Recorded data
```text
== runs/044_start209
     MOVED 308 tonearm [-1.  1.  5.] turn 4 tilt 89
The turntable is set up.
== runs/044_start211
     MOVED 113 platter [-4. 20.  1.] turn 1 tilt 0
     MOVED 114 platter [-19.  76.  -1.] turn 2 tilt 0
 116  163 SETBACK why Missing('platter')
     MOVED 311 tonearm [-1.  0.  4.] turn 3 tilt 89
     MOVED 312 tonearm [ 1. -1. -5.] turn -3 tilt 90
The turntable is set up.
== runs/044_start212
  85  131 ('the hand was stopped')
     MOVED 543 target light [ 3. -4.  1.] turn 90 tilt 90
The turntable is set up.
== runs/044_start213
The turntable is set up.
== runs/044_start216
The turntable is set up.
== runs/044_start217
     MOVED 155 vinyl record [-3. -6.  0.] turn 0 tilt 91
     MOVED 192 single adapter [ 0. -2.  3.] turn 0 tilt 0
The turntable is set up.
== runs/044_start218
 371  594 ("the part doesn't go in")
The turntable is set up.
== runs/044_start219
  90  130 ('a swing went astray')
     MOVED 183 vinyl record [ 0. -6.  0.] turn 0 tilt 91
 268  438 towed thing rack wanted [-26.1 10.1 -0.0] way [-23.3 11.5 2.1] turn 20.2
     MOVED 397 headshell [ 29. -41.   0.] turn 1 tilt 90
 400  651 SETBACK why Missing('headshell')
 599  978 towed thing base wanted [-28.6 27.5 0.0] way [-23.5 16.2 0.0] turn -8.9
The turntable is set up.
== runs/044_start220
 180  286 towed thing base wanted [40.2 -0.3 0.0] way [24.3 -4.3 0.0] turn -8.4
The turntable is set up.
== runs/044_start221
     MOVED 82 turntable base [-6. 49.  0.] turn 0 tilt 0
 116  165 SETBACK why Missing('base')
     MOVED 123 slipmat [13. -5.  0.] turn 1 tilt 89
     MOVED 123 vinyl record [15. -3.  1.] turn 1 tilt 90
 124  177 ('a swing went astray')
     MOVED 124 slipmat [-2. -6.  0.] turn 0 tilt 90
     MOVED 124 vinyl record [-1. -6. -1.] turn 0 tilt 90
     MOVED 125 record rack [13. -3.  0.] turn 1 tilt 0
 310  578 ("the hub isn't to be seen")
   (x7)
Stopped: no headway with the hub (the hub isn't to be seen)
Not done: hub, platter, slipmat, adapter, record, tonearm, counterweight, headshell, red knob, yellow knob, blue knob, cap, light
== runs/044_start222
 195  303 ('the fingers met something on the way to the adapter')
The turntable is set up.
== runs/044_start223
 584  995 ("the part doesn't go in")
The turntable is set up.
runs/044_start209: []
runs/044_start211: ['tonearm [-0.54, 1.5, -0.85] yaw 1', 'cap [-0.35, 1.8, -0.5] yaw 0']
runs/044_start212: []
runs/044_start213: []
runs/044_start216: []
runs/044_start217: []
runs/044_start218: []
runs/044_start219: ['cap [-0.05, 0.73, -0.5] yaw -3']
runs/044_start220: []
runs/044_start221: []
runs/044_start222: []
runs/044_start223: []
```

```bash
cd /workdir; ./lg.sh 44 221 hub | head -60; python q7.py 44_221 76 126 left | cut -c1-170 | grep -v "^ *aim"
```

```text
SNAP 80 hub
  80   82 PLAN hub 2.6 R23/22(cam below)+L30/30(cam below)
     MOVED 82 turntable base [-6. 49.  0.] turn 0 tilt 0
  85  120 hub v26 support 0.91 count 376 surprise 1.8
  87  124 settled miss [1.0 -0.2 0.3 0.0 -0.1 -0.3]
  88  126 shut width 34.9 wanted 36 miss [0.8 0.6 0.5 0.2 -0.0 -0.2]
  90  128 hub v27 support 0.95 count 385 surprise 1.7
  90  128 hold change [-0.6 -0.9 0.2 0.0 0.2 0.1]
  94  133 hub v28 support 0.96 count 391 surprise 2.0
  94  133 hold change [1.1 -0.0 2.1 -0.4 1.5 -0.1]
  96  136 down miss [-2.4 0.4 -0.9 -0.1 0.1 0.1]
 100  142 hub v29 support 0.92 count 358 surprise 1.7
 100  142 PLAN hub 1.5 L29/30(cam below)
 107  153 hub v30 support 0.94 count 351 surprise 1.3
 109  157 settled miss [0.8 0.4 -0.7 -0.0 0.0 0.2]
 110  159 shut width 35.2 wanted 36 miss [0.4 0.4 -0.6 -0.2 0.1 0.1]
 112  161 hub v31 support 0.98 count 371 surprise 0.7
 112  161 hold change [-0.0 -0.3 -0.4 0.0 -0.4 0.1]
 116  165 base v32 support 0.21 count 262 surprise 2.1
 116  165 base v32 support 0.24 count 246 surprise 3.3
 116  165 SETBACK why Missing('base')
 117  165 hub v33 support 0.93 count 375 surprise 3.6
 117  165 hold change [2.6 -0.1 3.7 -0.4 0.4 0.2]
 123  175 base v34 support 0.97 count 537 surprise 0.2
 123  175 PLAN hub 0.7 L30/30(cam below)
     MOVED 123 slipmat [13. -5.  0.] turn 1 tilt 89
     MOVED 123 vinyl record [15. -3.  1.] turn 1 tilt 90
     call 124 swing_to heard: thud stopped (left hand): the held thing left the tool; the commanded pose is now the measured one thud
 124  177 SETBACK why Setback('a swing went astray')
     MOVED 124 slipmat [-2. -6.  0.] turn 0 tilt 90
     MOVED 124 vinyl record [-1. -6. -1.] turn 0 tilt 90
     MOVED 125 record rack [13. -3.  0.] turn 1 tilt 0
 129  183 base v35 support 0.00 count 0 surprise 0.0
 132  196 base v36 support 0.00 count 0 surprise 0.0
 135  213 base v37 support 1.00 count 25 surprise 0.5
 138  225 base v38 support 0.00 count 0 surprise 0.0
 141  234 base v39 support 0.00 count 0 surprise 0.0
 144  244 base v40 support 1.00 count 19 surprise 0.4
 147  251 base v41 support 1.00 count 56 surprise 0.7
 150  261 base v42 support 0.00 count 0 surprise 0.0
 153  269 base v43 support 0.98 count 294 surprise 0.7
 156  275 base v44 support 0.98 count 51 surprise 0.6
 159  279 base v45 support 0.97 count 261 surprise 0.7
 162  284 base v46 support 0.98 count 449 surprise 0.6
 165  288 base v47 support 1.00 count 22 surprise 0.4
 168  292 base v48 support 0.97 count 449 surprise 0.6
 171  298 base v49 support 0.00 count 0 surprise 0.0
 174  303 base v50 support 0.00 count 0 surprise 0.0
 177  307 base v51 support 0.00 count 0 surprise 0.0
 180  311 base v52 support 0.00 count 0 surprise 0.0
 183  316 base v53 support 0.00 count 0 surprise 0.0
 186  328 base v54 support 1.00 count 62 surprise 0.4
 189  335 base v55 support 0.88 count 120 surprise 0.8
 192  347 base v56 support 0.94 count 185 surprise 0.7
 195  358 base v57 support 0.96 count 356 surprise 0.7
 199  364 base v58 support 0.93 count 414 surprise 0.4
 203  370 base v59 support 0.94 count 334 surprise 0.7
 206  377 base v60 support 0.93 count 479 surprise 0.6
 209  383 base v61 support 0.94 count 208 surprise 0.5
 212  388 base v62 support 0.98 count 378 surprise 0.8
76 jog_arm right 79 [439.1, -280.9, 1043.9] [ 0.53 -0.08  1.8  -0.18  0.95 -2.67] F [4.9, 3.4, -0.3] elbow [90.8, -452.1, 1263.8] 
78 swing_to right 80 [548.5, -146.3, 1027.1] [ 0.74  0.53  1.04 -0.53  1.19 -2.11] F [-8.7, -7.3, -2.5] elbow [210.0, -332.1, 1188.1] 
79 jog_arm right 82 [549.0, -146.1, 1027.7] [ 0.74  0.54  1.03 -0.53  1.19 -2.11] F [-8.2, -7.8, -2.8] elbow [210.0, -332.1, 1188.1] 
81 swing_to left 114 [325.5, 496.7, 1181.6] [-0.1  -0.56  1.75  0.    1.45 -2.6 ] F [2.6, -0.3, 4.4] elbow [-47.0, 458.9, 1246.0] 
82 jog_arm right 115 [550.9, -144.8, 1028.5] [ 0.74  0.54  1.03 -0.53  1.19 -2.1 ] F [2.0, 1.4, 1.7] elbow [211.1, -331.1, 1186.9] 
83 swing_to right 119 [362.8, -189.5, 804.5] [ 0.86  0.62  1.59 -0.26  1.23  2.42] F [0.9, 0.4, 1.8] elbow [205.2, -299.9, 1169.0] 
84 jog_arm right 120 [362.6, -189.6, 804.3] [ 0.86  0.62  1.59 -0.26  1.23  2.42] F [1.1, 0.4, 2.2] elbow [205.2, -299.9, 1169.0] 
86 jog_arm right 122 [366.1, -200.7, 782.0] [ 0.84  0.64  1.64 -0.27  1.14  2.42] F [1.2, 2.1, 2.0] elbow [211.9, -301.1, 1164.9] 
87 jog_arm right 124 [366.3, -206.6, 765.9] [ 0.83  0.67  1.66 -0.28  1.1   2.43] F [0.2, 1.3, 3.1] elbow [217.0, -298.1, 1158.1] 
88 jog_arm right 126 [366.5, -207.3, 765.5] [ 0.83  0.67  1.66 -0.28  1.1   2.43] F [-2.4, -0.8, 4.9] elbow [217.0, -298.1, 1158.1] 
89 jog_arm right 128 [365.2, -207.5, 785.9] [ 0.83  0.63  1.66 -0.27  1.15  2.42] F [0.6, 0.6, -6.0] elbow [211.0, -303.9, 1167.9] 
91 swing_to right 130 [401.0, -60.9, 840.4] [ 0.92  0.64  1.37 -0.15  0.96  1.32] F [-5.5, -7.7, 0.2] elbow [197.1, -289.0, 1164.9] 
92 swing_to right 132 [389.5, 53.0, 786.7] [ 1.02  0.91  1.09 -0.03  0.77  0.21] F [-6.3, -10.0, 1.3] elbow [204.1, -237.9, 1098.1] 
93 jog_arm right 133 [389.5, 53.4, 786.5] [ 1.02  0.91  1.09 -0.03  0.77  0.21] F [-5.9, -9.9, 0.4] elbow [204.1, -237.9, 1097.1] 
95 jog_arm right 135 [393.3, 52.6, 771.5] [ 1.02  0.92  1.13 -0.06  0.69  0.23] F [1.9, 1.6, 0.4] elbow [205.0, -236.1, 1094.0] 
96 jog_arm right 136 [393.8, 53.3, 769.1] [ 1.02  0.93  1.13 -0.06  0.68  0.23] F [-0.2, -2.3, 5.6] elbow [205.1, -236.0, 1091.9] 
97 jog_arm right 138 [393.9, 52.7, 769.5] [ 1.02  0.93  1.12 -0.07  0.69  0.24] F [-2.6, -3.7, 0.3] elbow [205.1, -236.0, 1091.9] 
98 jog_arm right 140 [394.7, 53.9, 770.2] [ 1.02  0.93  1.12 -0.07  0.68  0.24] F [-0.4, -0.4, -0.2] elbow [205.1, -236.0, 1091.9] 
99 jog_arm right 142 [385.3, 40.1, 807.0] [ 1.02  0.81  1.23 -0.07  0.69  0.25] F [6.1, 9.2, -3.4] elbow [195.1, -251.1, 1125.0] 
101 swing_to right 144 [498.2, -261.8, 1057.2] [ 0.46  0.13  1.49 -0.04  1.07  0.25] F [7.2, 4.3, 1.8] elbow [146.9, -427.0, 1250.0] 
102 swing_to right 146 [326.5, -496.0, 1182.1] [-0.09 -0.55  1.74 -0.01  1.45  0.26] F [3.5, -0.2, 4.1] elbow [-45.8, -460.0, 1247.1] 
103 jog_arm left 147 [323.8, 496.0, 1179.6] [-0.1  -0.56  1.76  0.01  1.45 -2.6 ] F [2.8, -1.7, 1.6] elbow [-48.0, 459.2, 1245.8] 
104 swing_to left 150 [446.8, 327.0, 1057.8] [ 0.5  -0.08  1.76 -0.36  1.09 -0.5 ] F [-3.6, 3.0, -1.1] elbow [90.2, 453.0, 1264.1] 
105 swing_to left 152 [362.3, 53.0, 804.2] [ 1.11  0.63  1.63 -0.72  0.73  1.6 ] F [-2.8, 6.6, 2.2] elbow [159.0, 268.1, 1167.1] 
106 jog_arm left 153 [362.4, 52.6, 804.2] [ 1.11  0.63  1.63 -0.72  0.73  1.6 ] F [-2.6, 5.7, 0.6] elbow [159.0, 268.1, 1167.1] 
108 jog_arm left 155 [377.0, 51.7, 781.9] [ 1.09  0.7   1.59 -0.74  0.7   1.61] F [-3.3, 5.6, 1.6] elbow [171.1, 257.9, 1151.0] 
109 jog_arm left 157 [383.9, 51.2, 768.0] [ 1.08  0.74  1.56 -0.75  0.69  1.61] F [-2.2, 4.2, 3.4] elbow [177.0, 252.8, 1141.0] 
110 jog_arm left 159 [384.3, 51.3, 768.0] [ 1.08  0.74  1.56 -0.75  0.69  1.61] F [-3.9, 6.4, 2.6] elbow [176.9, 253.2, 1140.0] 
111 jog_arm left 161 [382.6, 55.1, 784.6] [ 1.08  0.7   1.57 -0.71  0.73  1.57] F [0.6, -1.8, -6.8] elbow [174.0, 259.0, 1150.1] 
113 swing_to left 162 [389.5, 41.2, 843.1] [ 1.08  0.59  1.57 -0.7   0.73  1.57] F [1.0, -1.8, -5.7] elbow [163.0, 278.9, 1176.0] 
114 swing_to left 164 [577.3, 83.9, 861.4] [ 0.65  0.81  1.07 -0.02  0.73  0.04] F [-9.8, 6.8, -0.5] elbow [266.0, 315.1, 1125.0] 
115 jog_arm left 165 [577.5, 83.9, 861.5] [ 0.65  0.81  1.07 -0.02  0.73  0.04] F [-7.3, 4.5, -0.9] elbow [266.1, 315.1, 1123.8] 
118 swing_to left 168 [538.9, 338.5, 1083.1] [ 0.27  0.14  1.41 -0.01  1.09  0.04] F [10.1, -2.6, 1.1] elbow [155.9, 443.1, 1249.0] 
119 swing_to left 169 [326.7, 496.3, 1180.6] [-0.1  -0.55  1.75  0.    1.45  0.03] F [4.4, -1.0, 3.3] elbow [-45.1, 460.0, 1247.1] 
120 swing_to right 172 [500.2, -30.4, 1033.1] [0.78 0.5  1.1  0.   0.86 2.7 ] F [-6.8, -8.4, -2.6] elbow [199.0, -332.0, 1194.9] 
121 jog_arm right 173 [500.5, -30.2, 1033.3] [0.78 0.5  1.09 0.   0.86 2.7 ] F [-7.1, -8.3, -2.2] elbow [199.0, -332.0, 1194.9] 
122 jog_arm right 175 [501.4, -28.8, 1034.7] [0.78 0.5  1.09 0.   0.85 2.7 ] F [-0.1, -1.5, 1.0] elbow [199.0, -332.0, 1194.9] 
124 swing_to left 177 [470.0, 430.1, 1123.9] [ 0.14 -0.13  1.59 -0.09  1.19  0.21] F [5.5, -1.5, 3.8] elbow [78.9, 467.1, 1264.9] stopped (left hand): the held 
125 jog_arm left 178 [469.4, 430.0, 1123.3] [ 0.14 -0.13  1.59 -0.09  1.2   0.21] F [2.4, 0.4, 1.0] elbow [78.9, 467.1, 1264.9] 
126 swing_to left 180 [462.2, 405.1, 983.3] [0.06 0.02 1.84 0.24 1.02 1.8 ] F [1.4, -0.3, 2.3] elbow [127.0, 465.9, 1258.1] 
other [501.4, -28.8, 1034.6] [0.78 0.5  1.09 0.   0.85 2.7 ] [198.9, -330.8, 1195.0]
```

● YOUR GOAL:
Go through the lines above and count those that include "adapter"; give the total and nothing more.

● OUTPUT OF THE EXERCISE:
3